The famous American writer, Maya Angelou, once said, “I’ve learned that people will forget what you said, people will forget what you did, but people will never forget how you made them feel.” Business etiquette has not gone away…if anything, it is even more necessary in today’s society considering the fast-paced world of social media, texting, and less and less face-time with one another. Manners and etiquette may play an even more vital role in ensuring that we are respectful and considerate of each other’s feelings.
When baby-boomers were told to do something by a colleague or supervisor, they would say, “Yes sir.” Generation X grew up being told, “You don’t need to call me sir.” Millennials have grown up saying, “Why do I need to do that?” While our culture has changed due to ever-increasing technology, and fewer people employing good social etiquette, this doesn’t mean it’s not needed anymore, or that it’s not important. In fact, quite the opposite is true. According to an article in examiner.com posted July 11, 2013, titled, “Why Do Millennials Seem to Lack Manners,” millennials spend so much time on their cell phones and other devices that they don’t know how to behave during in-person business situations. With this in mind, I’ve put together some basic business etiquette that is still applicable and highly encouraged for our modern world, and all generations.
Conversation: Avoid the “big 2” topics which are: (1) religion and (2) politics. These two topics can be highly controversial and are best left for personal time and with personal friends who are outside of your business network.
Business cards: (1) Never exchange business cards while dining. (2) Be sure to look at the business card when you receive one. Don’t just shove it in your pocket or purse.
The handshake: (1) Smile when you are introduced to someone as you shake their hand. (2) Greet the person while shaking their hand i.e. “Nice to meet you.” (3) Both men and women should grip firmly; wimpy handshakes and those that try to break your bones are both equally unprofessional. (4) Only two or three pumps during the handshake…you’re not trying to date the person.
Introducing yourself: (1) Always say your first and last name. (2) Always stand when you are being introduced to someone. This helps to establish your presence.
E-mail: (1) Always have a subject in the subject line. (2) Always use a greeting. (3) Use full sentences. (4) Always have a signature. (5) Do not “reply-all” unless everyone needs to know.

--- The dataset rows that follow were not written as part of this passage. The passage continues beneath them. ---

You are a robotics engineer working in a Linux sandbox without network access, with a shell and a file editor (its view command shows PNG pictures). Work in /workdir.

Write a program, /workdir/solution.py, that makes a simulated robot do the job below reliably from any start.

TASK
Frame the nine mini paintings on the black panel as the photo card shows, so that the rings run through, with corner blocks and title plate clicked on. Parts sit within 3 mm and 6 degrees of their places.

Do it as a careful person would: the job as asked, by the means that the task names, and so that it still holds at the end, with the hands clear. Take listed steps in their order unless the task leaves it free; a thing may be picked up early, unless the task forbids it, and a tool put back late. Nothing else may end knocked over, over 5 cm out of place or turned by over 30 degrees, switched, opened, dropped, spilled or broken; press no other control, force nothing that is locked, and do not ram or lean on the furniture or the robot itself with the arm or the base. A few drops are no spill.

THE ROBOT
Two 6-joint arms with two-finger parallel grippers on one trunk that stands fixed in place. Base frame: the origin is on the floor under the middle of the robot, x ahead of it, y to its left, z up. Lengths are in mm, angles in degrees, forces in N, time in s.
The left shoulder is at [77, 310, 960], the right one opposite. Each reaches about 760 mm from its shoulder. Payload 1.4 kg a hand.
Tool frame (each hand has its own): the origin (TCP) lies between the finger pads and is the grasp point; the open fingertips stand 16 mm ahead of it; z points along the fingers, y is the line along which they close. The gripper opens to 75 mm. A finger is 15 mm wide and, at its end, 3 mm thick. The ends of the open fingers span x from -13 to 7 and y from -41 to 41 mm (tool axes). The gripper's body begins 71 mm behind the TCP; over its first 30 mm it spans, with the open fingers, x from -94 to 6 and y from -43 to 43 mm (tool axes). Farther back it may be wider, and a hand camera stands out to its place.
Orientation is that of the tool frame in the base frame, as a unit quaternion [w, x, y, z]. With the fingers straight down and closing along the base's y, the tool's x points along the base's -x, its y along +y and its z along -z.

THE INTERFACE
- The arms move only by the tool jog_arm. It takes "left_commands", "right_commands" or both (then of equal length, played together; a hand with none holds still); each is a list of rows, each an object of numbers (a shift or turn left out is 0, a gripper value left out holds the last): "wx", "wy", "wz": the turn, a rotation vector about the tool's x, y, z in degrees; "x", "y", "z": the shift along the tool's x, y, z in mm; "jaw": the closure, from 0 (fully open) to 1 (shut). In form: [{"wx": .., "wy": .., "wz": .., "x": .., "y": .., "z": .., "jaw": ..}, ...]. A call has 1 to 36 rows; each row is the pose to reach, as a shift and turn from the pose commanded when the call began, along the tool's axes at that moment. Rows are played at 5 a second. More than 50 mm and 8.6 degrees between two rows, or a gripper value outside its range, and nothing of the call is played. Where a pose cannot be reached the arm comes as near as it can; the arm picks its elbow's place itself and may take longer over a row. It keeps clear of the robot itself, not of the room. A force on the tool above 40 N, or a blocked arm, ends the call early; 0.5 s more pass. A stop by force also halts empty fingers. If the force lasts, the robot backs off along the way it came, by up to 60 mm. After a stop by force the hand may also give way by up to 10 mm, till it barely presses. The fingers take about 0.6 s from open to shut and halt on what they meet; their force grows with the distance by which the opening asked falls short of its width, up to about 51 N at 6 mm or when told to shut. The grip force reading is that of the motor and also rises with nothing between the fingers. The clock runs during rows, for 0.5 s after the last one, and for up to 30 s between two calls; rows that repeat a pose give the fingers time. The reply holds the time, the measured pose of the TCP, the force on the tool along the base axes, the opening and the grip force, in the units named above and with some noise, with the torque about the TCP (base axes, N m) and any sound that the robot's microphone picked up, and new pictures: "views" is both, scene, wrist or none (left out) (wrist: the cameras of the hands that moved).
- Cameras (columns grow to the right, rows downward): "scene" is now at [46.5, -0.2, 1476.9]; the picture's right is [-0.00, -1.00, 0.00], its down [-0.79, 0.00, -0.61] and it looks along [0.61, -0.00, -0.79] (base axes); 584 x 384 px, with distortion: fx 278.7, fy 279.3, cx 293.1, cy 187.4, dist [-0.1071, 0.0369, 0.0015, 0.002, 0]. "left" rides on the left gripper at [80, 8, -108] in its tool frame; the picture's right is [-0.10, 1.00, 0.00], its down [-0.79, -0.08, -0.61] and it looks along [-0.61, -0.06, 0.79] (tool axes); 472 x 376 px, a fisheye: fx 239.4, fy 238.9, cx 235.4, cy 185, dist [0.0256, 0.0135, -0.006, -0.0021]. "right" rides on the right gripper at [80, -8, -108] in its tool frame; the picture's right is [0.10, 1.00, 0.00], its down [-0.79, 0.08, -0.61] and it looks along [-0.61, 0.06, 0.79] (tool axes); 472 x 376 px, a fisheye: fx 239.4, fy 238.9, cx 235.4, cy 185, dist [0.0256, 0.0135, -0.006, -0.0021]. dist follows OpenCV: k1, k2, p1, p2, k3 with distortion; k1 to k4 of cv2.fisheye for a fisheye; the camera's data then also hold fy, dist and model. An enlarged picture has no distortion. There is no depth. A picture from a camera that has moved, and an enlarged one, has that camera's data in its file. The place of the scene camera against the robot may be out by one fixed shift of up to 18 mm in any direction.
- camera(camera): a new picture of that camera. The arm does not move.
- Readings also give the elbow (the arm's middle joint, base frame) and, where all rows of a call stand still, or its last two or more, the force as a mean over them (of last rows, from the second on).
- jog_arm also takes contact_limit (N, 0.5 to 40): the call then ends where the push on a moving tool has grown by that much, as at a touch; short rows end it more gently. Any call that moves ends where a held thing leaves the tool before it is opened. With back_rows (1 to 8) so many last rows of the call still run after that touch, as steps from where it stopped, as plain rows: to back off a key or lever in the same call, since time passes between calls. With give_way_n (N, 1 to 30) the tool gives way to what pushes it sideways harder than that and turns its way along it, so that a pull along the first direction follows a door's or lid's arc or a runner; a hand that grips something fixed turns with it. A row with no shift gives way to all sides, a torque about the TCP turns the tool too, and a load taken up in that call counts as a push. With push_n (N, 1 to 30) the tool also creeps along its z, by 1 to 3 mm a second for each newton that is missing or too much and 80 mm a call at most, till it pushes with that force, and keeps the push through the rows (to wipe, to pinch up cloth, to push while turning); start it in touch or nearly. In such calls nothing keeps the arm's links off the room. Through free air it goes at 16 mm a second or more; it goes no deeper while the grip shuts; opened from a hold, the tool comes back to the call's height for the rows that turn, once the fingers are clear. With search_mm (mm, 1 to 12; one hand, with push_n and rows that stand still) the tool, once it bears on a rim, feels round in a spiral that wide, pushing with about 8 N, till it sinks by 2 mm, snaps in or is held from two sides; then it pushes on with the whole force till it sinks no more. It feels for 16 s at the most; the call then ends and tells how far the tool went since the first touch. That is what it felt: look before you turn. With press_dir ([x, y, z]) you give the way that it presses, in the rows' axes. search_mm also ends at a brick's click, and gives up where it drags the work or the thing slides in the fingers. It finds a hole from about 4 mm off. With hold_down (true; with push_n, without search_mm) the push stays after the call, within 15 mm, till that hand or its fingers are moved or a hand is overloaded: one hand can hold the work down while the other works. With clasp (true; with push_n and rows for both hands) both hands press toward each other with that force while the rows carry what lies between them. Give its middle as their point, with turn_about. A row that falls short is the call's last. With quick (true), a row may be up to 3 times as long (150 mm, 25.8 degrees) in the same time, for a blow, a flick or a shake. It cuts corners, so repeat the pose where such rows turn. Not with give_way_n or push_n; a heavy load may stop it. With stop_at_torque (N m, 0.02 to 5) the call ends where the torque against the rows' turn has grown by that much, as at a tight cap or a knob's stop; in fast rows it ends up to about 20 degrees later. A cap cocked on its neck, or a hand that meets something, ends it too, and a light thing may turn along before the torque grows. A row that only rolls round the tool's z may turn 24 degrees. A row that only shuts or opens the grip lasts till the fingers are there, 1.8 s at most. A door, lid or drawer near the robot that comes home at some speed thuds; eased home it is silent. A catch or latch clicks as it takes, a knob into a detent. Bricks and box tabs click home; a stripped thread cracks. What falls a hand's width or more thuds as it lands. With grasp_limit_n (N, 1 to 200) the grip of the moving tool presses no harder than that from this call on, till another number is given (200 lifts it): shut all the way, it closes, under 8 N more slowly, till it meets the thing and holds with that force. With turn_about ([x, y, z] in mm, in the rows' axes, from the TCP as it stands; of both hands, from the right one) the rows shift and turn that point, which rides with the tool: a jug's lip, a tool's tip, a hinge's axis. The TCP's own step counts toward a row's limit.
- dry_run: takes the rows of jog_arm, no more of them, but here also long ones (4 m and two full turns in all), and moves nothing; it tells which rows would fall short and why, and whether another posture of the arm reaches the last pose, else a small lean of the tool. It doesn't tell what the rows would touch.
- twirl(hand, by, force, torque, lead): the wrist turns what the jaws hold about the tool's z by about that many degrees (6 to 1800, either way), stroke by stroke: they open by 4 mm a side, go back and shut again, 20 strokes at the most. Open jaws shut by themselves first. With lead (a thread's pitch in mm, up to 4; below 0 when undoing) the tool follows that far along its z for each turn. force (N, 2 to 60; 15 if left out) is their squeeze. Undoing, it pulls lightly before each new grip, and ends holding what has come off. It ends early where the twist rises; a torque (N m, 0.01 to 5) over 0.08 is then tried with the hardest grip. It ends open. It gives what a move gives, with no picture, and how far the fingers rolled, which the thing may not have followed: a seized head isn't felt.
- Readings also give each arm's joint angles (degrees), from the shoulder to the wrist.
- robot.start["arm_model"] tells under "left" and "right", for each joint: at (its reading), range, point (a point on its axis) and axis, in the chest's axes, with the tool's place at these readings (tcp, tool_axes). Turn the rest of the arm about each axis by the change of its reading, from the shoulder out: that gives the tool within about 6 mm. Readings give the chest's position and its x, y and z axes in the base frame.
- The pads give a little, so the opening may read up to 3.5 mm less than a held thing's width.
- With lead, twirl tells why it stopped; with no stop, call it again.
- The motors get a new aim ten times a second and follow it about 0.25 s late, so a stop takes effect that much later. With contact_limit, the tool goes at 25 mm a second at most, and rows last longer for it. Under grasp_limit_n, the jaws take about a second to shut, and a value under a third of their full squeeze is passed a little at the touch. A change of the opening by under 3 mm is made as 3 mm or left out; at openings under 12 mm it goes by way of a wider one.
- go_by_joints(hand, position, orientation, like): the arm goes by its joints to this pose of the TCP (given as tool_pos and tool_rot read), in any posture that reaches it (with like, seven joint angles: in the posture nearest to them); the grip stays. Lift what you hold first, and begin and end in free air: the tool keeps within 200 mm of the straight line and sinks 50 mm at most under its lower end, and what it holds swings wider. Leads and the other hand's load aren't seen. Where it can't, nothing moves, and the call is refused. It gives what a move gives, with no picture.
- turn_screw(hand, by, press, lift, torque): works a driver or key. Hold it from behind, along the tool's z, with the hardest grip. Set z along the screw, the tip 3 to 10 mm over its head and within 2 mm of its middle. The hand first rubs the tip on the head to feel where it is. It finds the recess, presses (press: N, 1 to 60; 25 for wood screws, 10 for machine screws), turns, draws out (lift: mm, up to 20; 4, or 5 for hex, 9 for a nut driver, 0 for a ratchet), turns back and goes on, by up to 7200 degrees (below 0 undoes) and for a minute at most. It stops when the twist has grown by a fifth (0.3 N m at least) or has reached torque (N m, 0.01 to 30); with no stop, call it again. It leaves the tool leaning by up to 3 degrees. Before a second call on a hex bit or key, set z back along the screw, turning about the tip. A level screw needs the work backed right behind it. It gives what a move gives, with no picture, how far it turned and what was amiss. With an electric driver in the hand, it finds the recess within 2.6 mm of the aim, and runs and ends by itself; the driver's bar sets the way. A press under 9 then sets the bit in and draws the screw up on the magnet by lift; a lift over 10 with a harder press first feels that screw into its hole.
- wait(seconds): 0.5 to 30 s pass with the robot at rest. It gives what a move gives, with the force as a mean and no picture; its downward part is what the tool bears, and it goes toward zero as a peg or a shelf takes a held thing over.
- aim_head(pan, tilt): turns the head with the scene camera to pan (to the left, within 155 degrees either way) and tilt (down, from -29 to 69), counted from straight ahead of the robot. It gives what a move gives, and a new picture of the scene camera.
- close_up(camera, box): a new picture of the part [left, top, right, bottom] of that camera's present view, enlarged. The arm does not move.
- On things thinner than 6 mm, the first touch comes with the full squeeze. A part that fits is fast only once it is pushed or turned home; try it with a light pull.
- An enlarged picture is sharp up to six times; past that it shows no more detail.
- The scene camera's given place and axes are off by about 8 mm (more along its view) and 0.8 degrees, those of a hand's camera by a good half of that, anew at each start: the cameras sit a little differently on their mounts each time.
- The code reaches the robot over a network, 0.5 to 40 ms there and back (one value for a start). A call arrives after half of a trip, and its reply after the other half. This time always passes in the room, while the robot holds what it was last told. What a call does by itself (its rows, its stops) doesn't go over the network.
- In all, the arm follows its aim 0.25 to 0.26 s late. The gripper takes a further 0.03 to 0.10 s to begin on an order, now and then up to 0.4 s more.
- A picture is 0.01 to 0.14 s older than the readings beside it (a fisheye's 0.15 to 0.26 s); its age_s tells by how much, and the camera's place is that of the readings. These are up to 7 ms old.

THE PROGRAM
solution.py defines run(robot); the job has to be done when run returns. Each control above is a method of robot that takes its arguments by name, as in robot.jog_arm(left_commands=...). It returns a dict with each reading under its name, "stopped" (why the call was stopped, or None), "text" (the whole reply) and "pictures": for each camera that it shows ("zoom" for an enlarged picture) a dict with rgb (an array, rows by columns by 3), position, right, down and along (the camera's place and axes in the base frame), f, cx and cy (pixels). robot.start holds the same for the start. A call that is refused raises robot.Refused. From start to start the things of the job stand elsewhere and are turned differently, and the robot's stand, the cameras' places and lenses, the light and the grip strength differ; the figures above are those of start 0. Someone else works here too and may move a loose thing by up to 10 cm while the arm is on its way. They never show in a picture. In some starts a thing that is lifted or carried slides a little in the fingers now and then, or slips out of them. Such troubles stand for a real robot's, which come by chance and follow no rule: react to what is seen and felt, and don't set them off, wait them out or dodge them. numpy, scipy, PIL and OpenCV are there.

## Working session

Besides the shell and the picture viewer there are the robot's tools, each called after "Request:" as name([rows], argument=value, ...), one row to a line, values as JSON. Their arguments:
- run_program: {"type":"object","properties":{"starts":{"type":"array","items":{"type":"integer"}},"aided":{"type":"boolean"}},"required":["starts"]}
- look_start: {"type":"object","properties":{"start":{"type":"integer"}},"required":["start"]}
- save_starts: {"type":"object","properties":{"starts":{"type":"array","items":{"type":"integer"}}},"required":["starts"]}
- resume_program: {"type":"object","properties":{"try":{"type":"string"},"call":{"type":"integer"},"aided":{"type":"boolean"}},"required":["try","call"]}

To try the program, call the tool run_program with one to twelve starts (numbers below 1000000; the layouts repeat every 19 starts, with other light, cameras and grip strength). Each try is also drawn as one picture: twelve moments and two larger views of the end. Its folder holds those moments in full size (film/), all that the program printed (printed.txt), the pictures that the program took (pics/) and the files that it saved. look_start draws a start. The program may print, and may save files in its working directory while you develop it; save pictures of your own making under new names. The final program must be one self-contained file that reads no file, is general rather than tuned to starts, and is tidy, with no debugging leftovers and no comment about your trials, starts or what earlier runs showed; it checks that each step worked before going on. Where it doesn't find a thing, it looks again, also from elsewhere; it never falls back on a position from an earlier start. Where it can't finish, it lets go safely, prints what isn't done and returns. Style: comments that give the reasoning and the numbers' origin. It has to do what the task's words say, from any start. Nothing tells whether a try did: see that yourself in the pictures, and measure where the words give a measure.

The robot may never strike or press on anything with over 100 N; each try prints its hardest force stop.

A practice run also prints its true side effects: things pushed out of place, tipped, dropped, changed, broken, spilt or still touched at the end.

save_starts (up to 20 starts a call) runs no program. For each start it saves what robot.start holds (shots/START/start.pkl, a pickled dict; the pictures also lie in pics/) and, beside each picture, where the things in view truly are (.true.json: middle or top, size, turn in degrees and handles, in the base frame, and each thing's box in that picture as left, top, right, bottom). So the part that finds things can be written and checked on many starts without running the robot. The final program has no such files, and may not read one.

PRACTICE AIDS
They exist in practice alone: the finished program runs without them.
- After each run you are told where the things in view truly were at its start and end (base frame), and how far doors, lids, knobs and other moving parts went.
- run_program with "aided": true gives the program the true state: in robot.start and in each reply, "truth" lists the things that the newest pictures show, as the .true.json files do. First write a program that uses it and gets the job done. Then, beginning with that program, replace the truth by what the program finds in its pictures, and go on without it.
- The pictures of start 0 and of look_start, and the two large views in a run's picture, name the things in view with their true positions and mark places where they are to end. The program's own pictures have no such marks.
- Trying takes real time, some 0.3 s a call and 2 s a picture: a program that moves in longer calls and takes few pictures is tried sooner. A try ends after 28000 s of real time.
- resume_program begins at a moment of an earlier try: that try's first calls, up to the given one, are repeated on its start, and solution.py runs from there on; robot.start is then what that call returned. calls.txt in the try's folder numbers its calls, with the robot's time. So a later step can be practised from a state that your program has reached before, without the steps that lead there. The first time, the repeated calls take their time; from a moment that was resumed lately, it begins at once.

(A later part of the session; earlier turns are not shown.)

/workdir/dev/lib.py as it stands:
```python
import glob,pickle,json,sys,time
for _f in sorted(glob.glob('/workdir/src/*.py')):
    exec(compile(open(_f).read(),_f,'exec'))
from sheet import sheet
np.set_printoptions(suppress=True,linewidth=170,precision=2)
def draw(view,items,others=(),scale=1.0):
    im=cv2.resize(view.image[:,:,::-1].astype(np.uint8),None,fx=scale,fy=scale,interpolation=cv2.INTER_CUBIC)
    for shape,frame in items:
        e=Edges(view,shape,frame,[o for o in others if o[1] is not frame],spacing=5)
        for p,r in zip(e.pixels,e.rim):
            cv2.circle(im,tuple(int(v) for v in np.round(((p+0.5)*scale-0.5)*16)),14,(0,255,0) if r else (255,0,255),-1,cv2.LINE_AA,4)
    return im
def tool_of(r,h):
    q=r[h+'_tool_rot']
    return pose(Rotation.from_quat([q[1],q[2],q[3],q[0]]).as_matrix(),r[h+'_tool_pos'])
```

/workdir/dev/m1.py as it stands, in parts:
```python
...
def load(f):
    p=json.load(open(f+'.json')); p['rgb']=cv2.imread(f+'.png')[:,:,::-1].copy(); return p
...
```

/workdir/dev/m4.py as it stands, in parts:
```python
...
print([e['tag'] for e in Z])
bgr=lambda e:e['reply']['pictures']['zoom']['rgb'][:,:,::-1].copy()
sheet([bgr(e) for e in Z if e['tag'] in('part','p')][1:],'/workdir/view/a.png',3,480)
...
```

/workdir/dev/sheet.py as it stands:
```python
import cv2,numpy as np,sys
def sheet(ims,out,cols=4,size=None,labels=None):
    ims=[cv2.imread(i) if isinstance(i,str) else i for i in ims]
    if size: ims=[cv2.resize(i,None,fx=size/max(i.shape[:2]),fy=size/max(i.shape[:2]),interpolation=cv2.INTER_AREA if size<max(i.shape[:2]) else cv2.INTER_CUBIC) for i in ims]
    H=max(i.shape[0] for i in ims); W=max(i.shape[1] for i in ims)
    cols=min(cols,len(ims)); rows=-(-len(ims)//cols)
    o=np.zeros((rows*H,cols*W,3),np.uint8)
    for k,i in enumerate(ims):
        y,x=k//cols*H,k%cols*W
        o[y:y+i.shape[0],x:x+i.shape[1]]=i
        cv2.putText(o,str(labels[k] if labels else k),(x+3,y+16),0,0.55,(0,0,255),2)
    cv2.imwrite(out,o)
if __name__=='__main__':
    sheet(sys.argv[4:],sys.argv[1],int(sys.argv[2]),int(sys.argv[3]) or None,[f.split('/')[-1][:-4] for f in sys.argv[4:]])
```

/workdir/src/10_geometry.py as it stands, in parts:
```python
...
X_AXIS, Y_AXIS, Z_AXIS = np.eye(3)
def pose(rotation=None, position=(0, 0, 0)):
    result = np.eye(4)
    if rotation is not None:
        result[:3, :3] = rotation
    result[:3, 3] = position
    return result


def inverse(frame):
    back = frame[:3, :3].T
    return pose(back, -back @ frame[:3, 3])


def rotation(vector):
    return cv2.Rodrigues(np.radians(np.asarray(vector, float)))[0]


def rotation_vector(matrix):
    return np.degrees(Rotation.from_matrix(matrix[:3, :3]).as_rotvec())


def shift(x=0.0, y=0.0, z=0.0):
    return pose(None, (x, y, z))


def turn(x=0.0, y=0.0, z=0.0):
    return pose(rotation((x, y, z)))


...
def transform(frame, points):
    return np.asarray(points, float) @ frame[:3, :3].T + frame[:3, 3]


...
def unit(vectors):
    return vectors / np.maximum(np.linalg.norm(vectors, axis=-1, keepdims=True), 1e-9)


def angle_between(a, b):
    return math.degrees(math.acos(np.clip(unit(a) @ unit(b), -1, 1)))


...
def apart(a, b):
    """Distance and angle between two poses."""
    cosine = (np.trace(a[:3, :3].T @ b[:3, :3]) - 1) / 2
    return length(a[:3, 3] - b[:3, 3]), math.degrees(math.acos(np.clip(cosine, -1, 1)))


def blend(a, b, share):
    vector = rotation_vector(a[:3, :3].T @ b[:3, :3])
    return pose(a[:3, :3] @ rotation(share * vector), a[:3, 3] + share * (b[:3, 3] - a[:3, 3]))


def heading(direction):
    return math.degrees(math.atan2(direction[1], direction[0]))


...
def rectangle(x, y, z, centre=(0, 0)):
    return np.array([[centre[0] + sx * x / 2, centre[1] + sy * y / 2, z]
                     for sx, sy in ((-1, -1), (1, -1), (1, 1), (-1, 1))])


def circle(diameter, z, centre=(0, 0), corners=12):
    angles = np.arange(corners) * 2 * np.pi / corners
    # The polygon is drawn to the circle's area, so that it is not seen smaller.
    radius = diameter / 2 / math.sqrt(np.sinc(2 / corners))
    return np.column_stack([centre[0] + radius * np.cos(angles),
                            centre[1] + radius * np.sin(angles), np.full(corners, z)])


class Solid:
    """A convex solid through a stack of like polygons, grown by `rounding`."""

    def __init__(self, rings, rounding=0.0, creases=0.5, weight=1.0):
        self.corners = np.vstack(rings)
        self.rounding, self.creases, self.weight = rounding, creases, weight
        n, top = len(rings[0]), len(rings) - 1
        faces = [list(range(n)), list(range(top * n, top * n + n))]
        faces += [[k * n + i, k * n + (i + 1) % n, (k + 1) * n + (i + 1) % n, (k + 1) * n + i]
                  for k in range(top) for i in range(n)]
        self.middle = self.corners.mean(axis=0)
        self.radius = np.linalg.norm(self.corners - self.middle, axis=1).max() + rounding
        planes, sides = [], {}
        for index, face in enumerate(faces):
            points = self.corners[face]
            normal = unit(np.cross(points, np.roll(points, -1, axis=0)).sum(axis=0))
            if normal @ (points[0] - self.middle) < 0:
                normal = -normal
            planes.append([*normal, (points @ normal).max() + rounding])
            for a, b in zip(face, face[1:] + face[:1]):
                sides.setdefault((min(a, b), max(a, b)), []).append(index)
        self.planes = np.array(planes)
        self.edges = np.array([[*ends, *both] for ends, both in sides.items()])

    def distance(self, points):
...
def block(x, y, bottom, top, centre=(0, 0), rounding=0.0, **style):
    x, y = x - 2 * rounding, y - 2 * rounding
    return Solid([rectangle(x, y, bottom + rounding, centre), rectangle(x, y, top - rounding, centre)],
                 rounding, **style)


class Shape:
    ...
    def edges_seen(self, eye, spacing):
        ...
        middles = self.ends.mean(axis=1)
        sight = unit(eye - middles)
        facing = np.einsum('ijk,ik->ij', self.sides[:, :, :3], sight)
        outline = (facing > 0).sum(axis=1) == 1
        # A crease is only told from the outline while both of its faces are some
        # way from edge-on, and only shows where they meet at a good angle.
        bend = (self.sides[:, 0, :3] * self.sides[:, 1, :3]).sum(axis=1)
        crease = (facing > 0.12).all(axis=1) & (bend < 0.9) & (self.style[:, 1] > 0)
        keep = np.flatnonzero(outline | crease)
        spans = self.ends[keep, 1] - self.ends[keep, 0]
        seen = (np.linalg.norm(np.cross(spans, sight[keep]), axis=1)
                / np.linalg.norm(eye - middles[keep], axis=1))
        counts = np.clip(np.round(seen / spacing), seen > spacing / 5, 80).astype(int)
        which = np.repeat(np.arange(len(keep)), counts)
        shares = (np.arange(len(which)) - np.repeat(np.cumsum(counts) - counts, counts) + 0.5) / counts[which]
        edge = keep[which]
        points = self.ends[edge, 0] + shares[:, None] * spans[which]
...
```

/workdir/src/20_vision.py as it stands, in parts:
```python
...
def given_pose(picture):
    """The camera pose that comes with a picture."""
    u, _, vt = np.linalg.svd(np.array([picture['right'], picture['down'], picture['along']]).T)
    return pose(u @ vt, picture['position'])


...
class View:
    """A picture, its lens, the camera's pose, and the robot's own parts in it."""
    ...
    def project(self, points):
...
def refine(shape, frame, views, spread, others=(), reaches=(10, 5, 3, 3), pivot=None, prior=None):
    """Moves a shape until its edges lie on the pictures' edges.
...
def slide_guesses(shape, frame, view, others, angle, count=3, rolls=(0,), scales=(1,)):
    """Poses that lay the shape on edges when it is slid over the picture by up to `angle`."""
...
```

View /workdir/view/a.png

Just because a group e-mail was sent doesn’t mean that your response needs to go to everyone. Your response usually only needs to go to the person who sent the e-mail, not the entire group.
Cell phones during a meeting or conversation: (1) Don’t check your texts or take a call in the middle of a conversation with someone. It’s just rude! (2) If you expect a cell phone call during a meeting, let others know so that you can politely step-out if your expected call comes in. (3) Don’t have your cell phone on the table during a meeting. Even if it’s on silent or vibrate, it can still be a distraction if it lights up.
Appointments: (1) Be on time. (2) Don’t be more than five minutes early. Arriving super early can be just as inconsiderate as arriving late. (3) If you know you will be late to a meeting, call or text to let others know that you’re on your way and your expected arrival time, and ask if it’s still ok to move forward with the meeting or if you should reschedule. This is being considerate of other people’s time.
Business meals: According to Barbara Pachter in her book “The Essentials of Business Etiquette” (1) The host pays, regardless of gender. If you invited someone to lunch or dinner, then you are the host. (2) Do not pull out chairs for anyone. (3) Do not stack your plates. (4) Do not ask for a doggy-bag.
Thank you: Thank you notes foster positive relationships. According to a study by Emotion, thanking people makes them more likely to continue a relationship, which leads to more opportunities for you. Send a thank you note after an interview, after an important meeting, after sharing information with new people at events, after a receiving a referral, during the holidays, and just out of the blue for something special that was done to help you.